A bistable switch is a circuit that has two stable states: ON and OFF. It stays in one state until an external action (like pressing a button) changes it to the other state. Essentially, it serves as an electronic toggle button that can be used to switch devices on or off, while typically consuming extremely low power in its off state.
There are cheap, highly power-efficient, small and ready-to-use breakout boards like the XL-10AL, or you can design and construct your own bistable switch circuits from a few transistors and resistors.
Overview
With a bistable switch, you can turn basically add a highly efficient sleep state to any device or microcontroller, for example when you plan to run it off a battery or solar panel.

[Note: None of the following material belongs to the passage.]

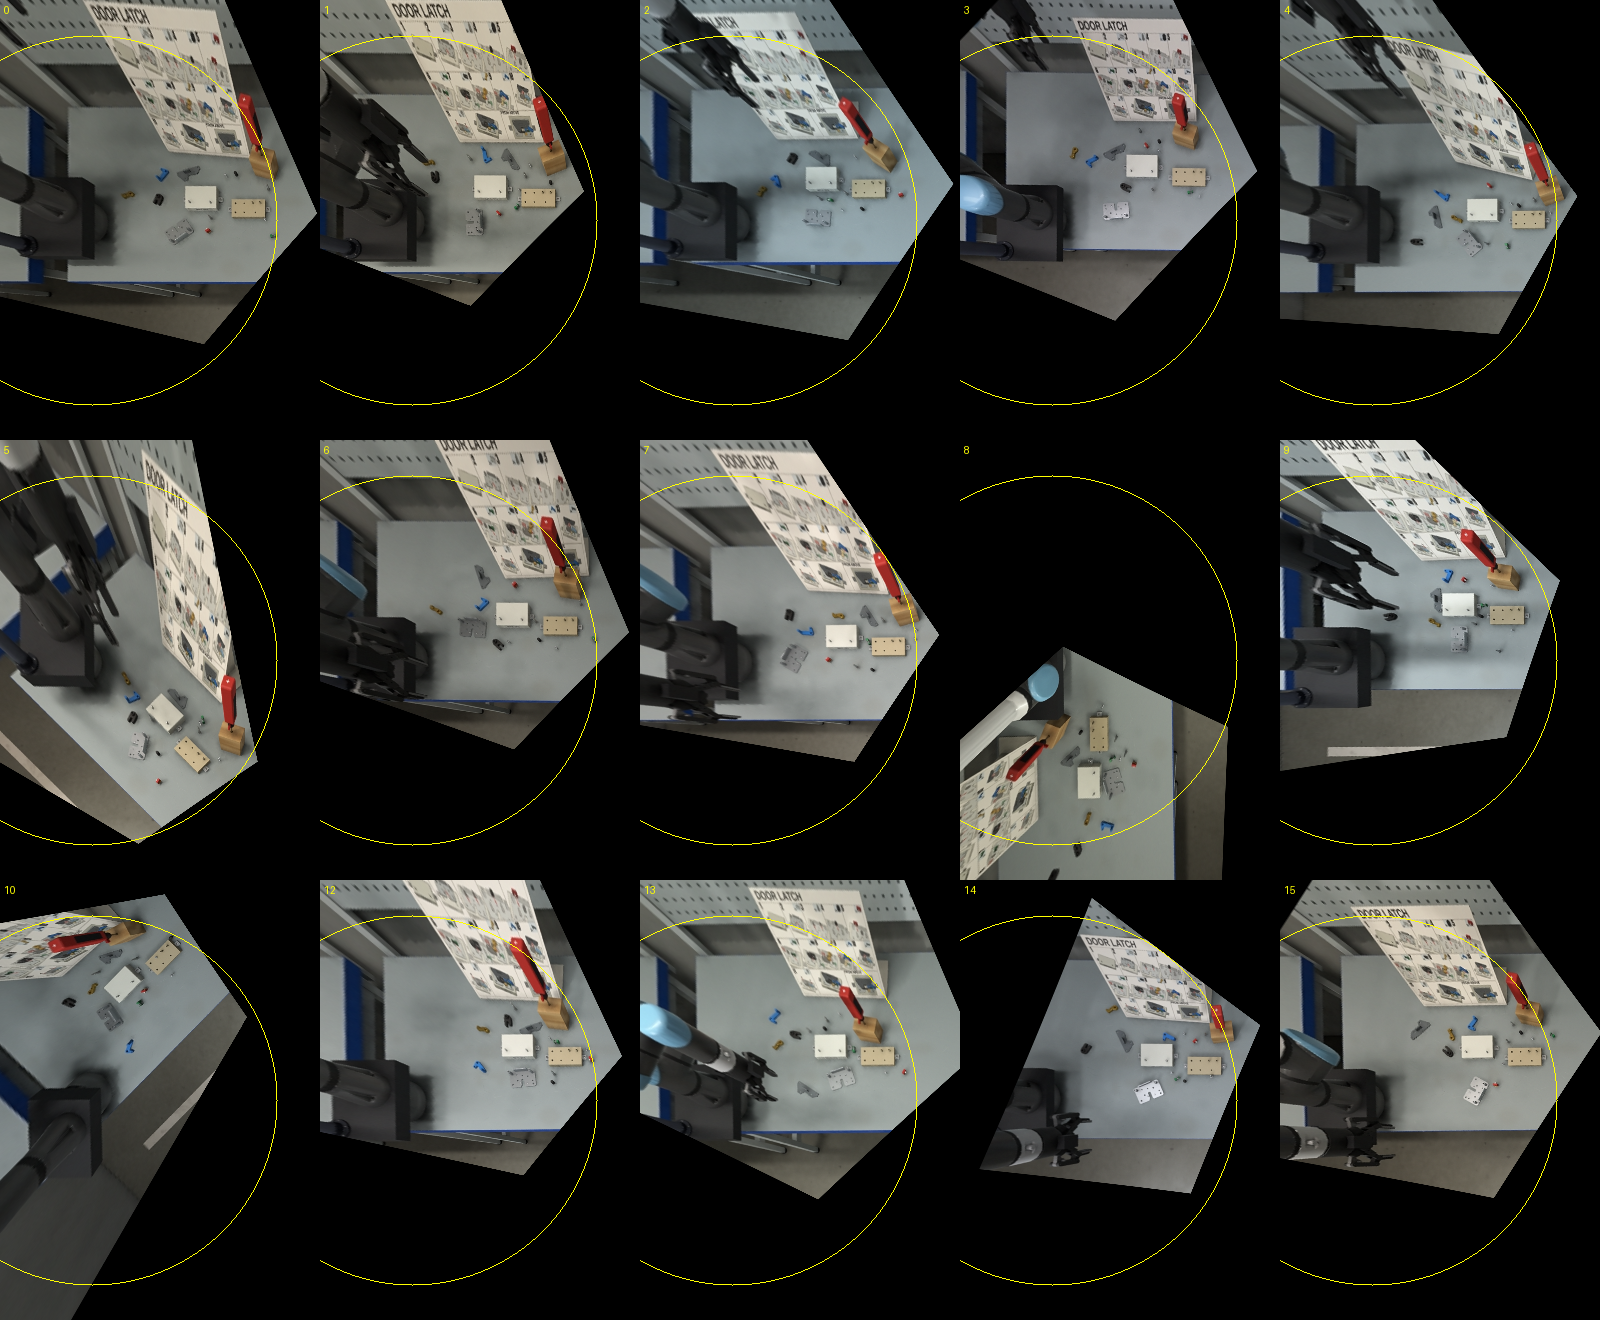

Battery-Operated Microcontrollers
While most modern microcontrollers support built-in deep sleep modes, average development boards still consume around 300-800uA in deep sleep. Even the most efficient ESP32 development boards consume around 12uA which is close to the power consumption of the microcontroller.
An efficient bistable switch on the contrary consumes around 100nA which is 12x less than even the most efficient development board.
Other Devices
The same goes for other devices (like flashlamps or tools): with a quiescent current draw of just 100nA, no physical switch is needed, and the bistable switch makes sure the battery isn’t drained even if the device is not in use for years.
Wakeup Signal Required
A bistable switch needs a signal to change state. This can be a mechanical push button (i.e. controlling a torch), or it can be an external signal via GPIO (a microcontroller turning itself off, or a sensor like a door contact turning the microcontroller on).
Caveats
There are a few caveats to keep in mind when considering adding a bistable switch to your device.
Trigger
Most bistable switches are designed to flip their state on a single signal: when they are on, they switch to off, and vice versa. They are toggle switches.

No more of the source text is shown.